Kids project: Micro-loans to women entrepreneurs

As part of many city-wide initiatives meant to encourage preventive behaviors, when the kids got their Covid vaccine they each received a cash incentive. So we started talking about donating part of that money, and Kiva came up as an option for investing for social impact (the ‘investment’ being in social capital, not profit).

There’s been much debate over the years over how impactful investing through Kiva really is. Middleman MFIs (microfinance institutions) who are on the ground provide micro-loans to populations otherwise considered too ‘high risk’ by traditional banking institutions. And Kiva offsets those risks for the MFIs. The pros and cons are discussed at great length on blog posts, business reviews, white papers and in the literature.

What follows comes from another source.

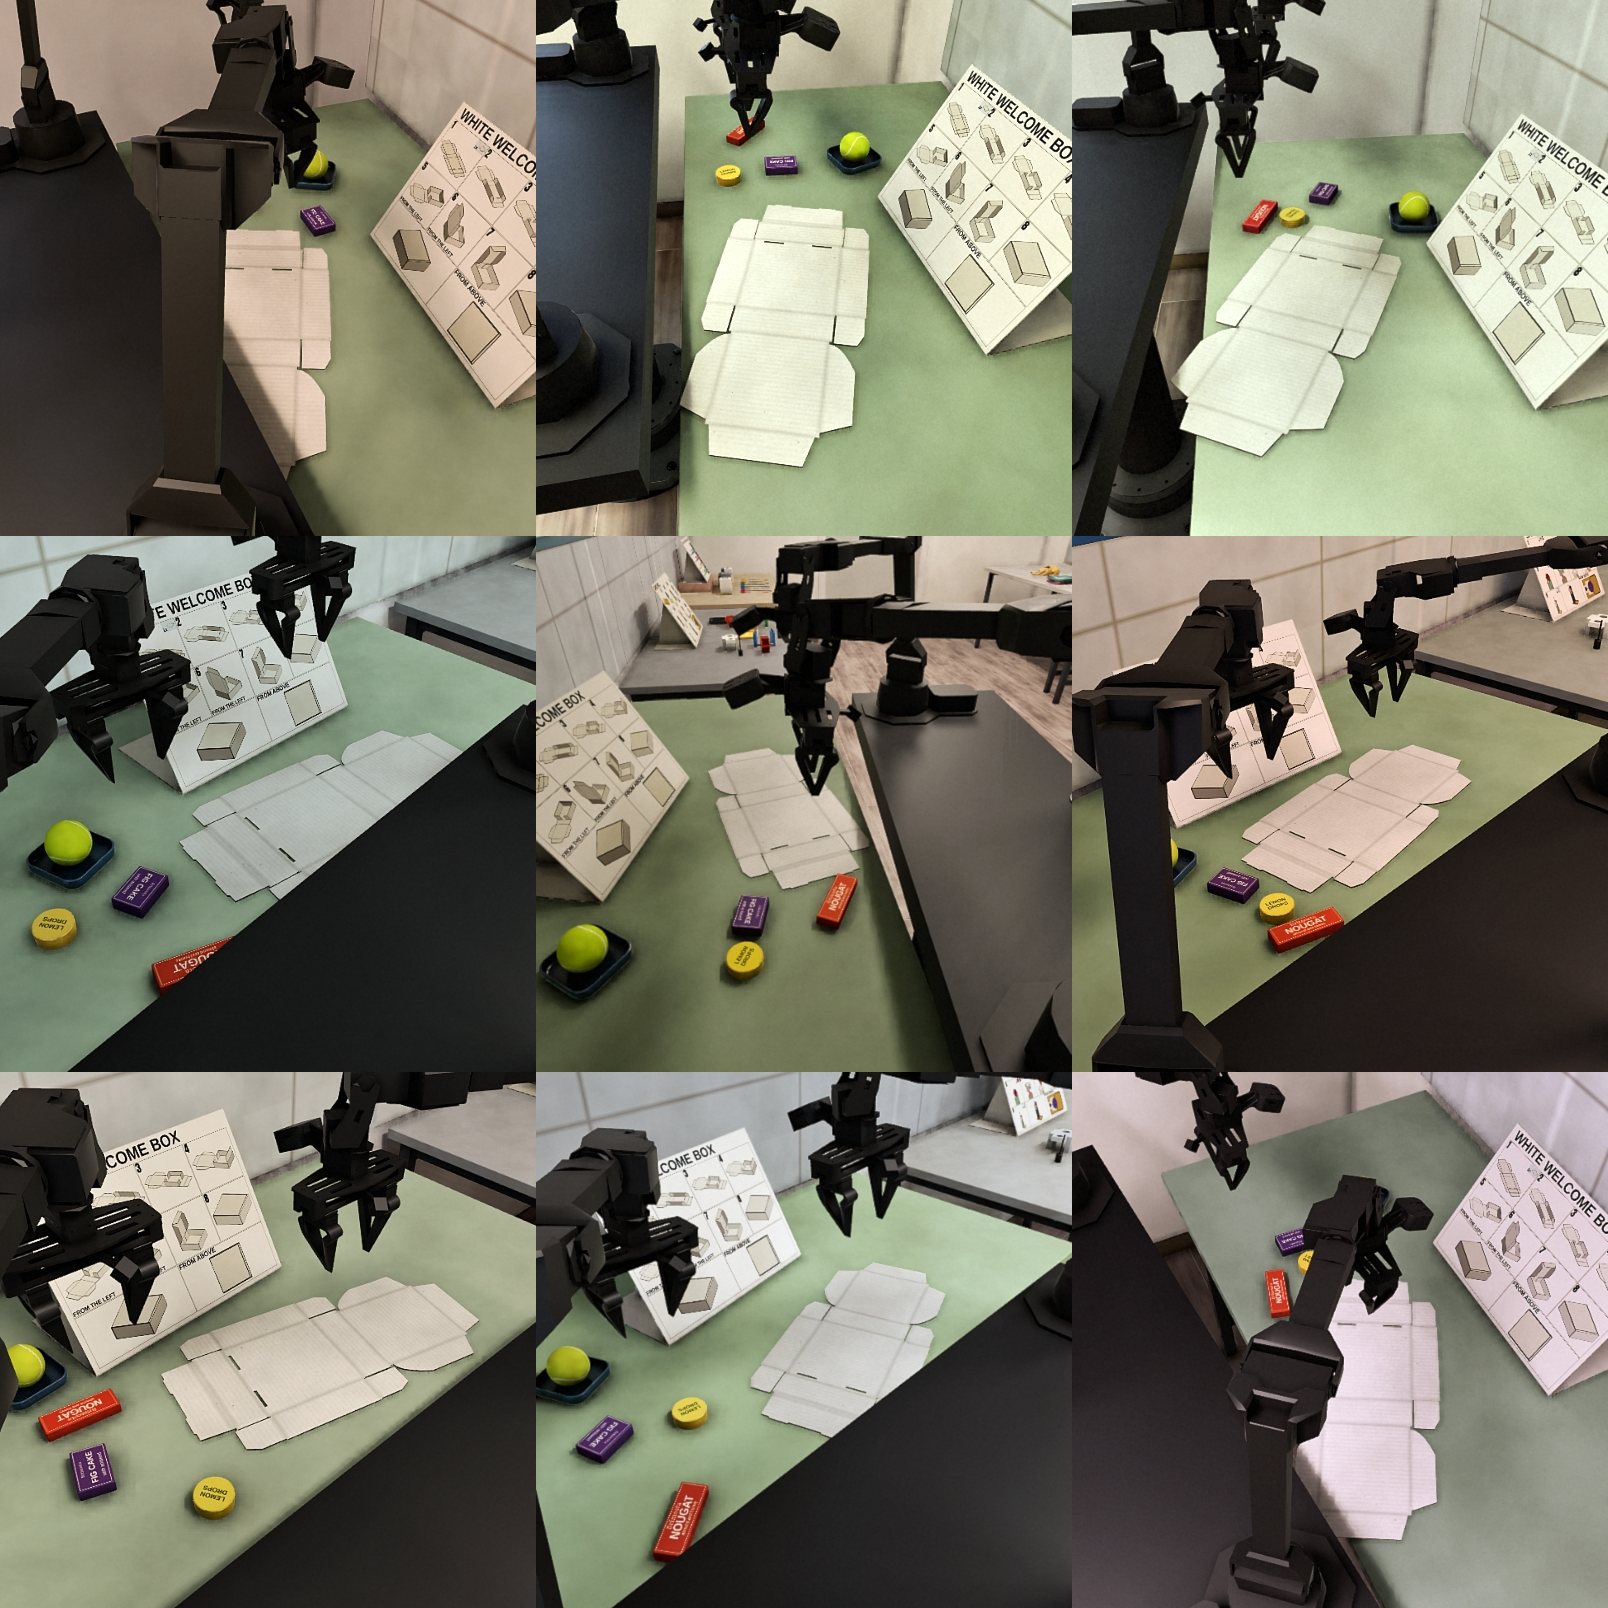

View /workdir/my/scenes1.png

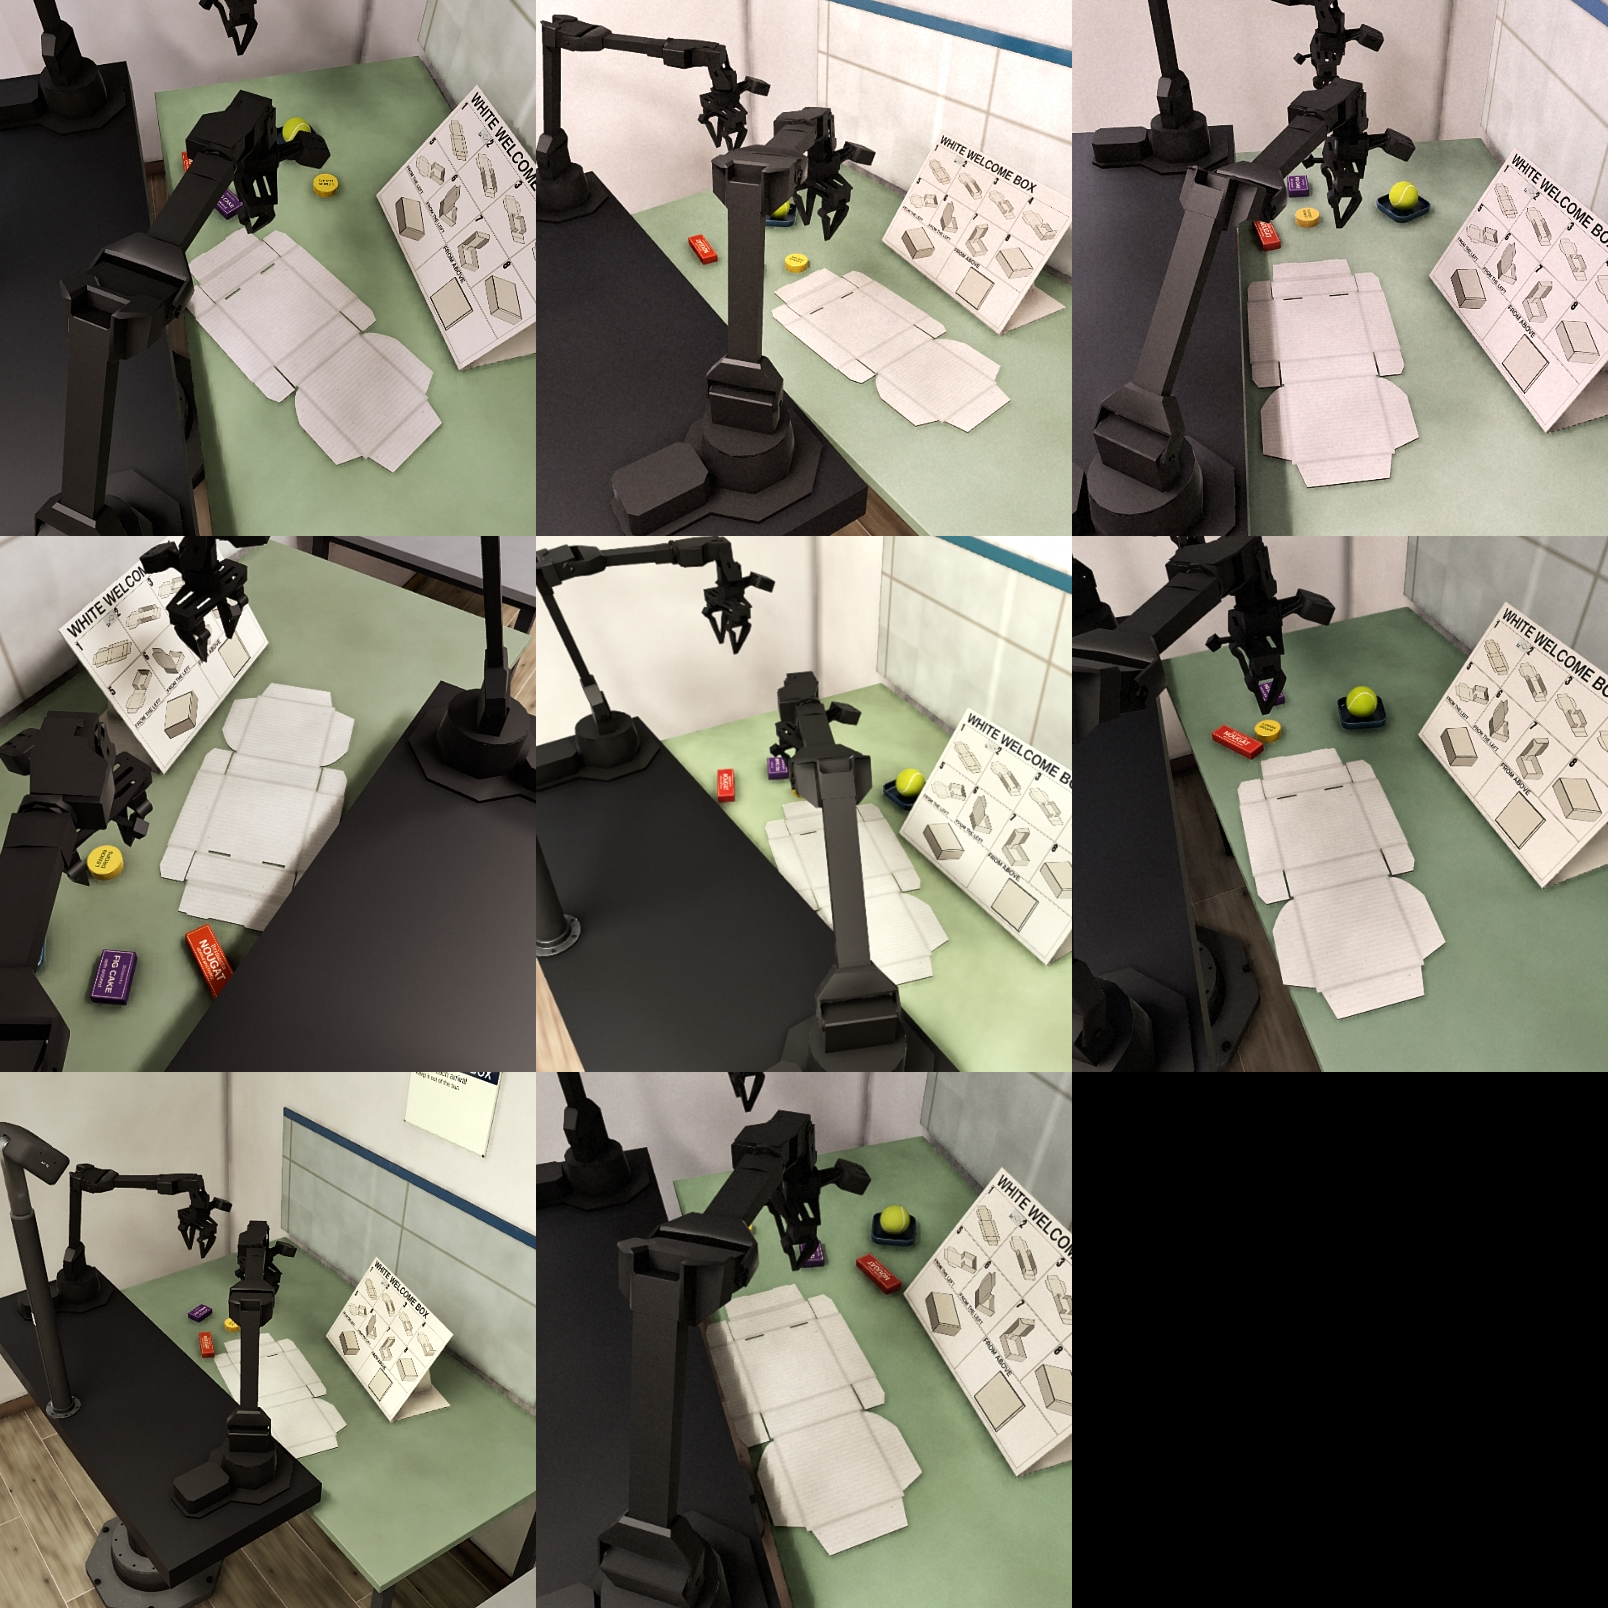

But all things considered, there’s a case for leveraging models such as Kiva’s and MFIs for empowering people around the world who are unable to access financing tools.

The kids spent some time looking through borrower profiles to learn about the different businesses in various countries. They ended up deciding to support two women with small farms. One is a mother of three in Mali, who will use her loan to purchase seeds and insecticides in order to have a good season. Someday she’s hoping to have a motorized water pump to make production easier. The other, in Ecuador, also has a family, and will use her loan to buy farming supplies and hire workers, to improve her crop of beans.

At this time of the year there’s a 1:1 match for investors, from Kiva’s corporate partners – bonus for stretching the small investments made on the platform.

As a postscript:

I’m a big believer in women being the foundation for lifting families and future generations out of poverty, and how important it is to secure their rights, ensure their education, and support their businesses. My Khmer tutor in Phnom Penh helped girls from her village in Kampong Thom by supporting their secondary education and even university for some.

Some of us former students who went back to our home countries helped raise funds for sending the girls to school. Each girl received a package which included tuition fees, a bicycle, clothes, school supplies, and other associated needs. Included in that package is the opportunity costs to her family for losing a set of hands to help earn money.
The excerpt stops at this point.